Seismic response analysis method of offshore site based on the seismic wave input technique of hybrid wave field

  • 1.

    Department of Civil Engineering,Tsinghua University,Beijing 100084,China

  • 2.

    National Defense Engineering Research Institute,Academy of Military Science,Beijing 100036,China

More Information
  • Received Date: May 28, 2021
  • Revised Date: July 11, 2021
  • Available Online: March 16, 2022
  • Published Date: March 17, 2022
    Graphical Abstract
    • Abstract
  • The seismic response analysis of offshore site is the foundation for the seismic safety evaluation of ocean engineering. Seismic wave input is a key part of site seismic response analysis. However, the slope of the offshore site inclines to the ocean, which interacts with the seawater directly, leading to natural difficulties in solving the free wave field and thus provides a challenge to the existing seismic wave input methods based on the free wave fields. In this study, we adopted and improved the seismic wave input method based on the substructure of artificial boundaries, and constructed a hybrid input wave field with the free wave field on two lateral boundaries and the incident wave field on the bottom boundary of the calculation model. On that basis, an offshore site seismic wave input method for vertically incident P and SV waves is proposed. The proposed method avoids calculating the free wave field of irregular offshore sites, therefore it can simplify the seismic response analysis of offshore engineering considering characteristics of offshore site and the soil-structure interaction. Meanwhile, the fluid-structure coupling algorithm based on the acoustic fluid element is used to simulate the dynamic interaction between the offshore site and the seawater, and the fluid dynamic artificial boundary and the uniform viscoelastic artificial boundary element are used to simulate the radiation damping of the infinite fluid and solid medium. On that basis, the dynamic interaction model of offshore site is established.
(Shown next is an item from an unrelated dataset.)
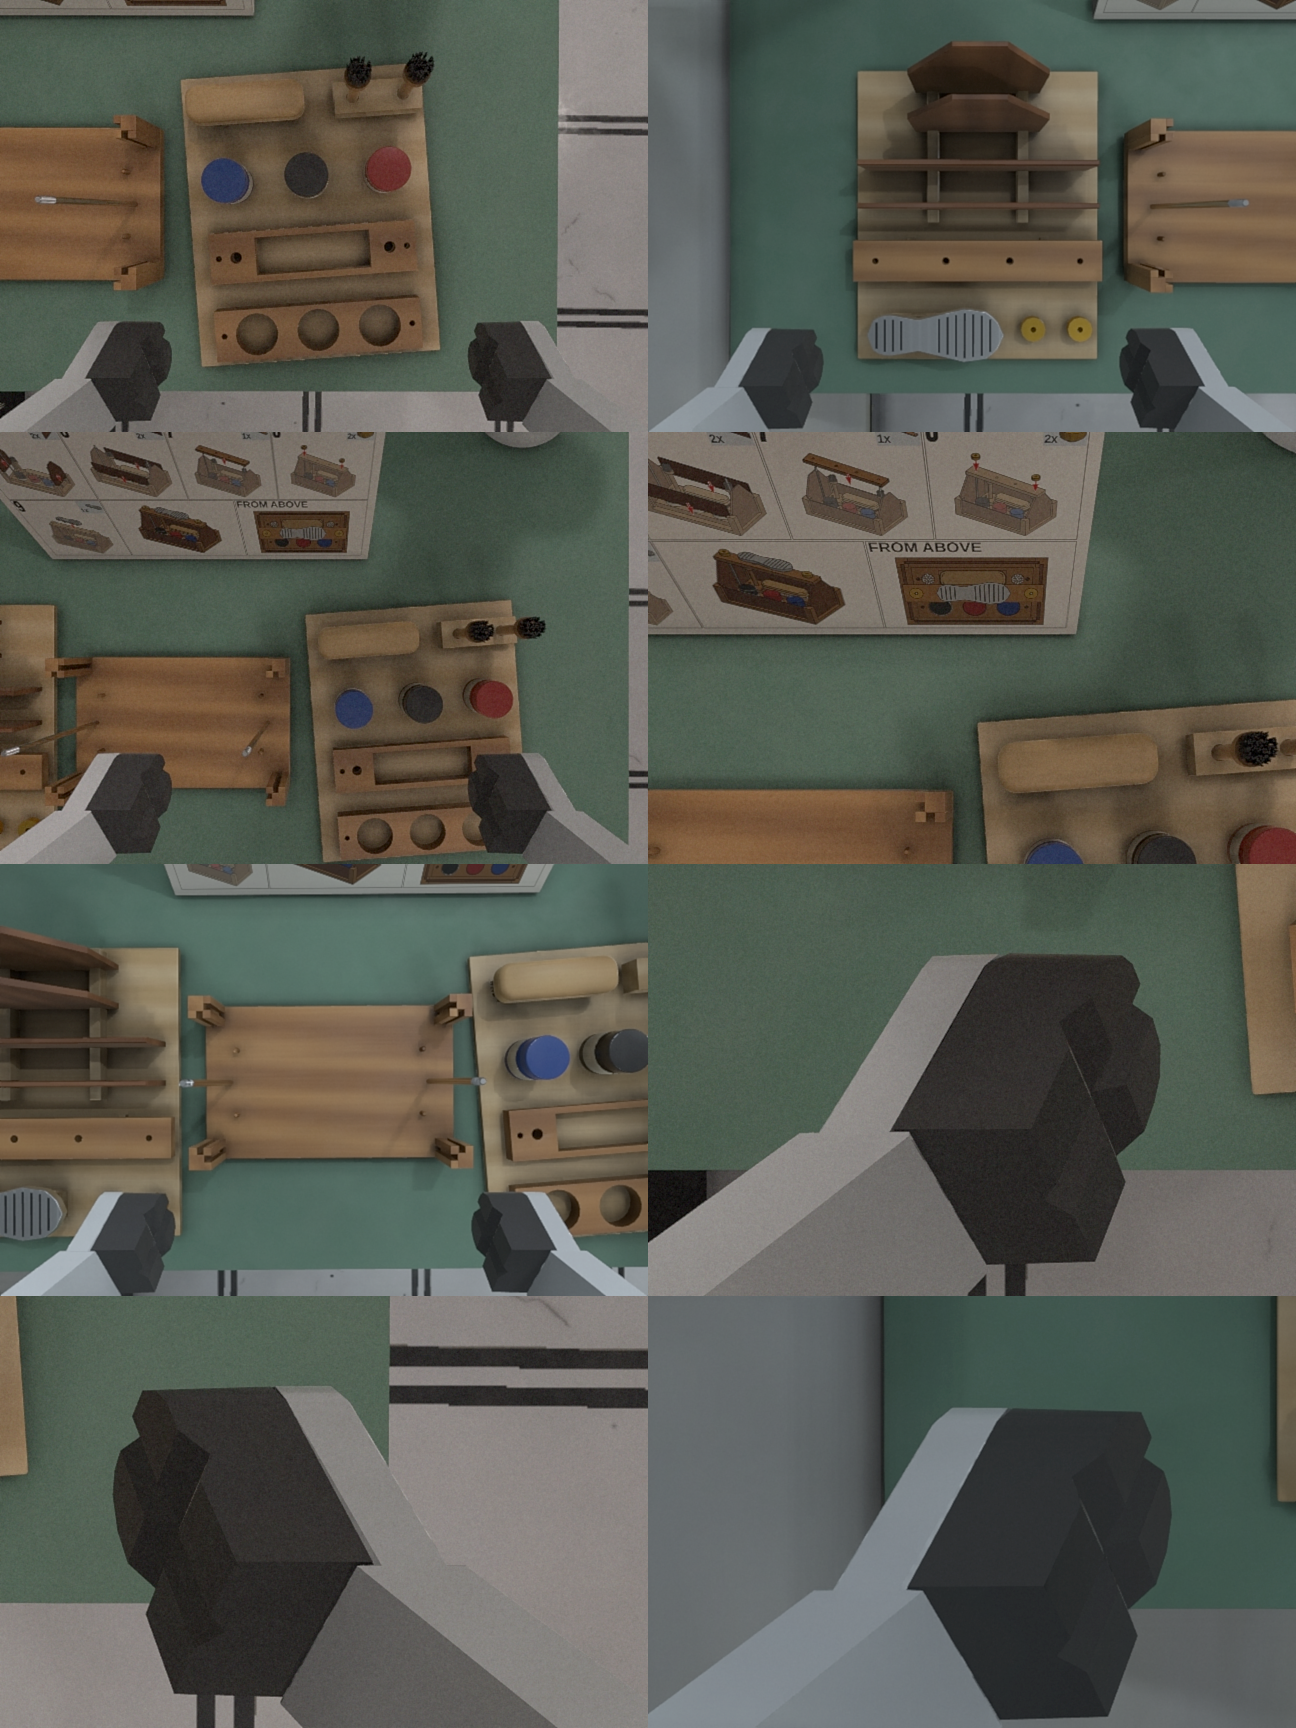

Combine this model with the proposed seismic wave input method based on the hybrid wave field, thereby an overall time-domain analysis method for the seismic response of offshore sites is established. Numerical examples show that the analysis method and numerical model proposed in this study can accurately realize the input of seismic waves in offshore sites, and have good applicability for seismic response analysis of offshore engineering.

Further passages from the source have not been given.